The total of the sums credited by the banks to private depositors in respect of these discounts will be reimbursed to them by a Scottish Treasury credit. The capital account will be "depreciated" by such sums, and "appreciated" by all capital development. The existing banks will be empowered to charge an equitable sum for the services thus rendered.


(8) The hours of Government offices will be reduced to four hours per day. To meet the temporary congestion of work, additional staff will be employed, such staff, however, doing identical work with the existing staff in the form of a second shift, and sharing with the existing staff the chances of promotion irrespective of seniority. (The object of this is to discourage the well-known bureaucratic tendency to enhance the importance of existing staffs by employing additional numbers of persons ranking by virtue of seniority below the original officials, and, at the same time, to afford an opportunity of appointing a duplicate set of officials to check reaction without dislocation of existing routine.)

(9) Wage rates in all organised industries will be reduced by 25 per cent where such reduction does not involve a loss to the wage-earner exceeding 20 per cent of the sums received in the form of national dividend.
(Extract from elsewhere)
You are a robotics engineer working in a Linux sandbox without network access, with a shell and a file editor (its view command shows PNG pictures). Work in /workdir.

The wage rates ruling in 1928 to be taken as the basis against which the reduction would be made.

Any trade union violating a wage agreement to render its membership liable to suspension of national dividend, and any employers' organisation committing a similar offence, to be liable to suspension of price assistance or wage reduction.


For a period of five years after the initiation of this scheme, failure on the part of any individual to accept employment in whatever trade, business, or vocation he was classified in the last census, under conditions recognised as suitable to that employment (unless exempted on a medical certificate), will render such individual liable to suspension of benefit in respect of the national dividend.

(10) Taxation of specific articles or specific forms of property to be abolished. Any taxation found to be necessary to take the form either of a flat non-graduated taxation of net income or a percentage ad valorem tax upon sales, or both forms of taxation together.


The price level of 1928 has been taken for the rough estimate of the items which, when added together, make up the Real Assets or Real Capital account of Scotland. The Financial Credit, which is equivalent to this, appears in a National Account as a contra-item. Money and Real assets are on opposite sides of the account (and should balance) not, as in a commercial account, on the same side of the account.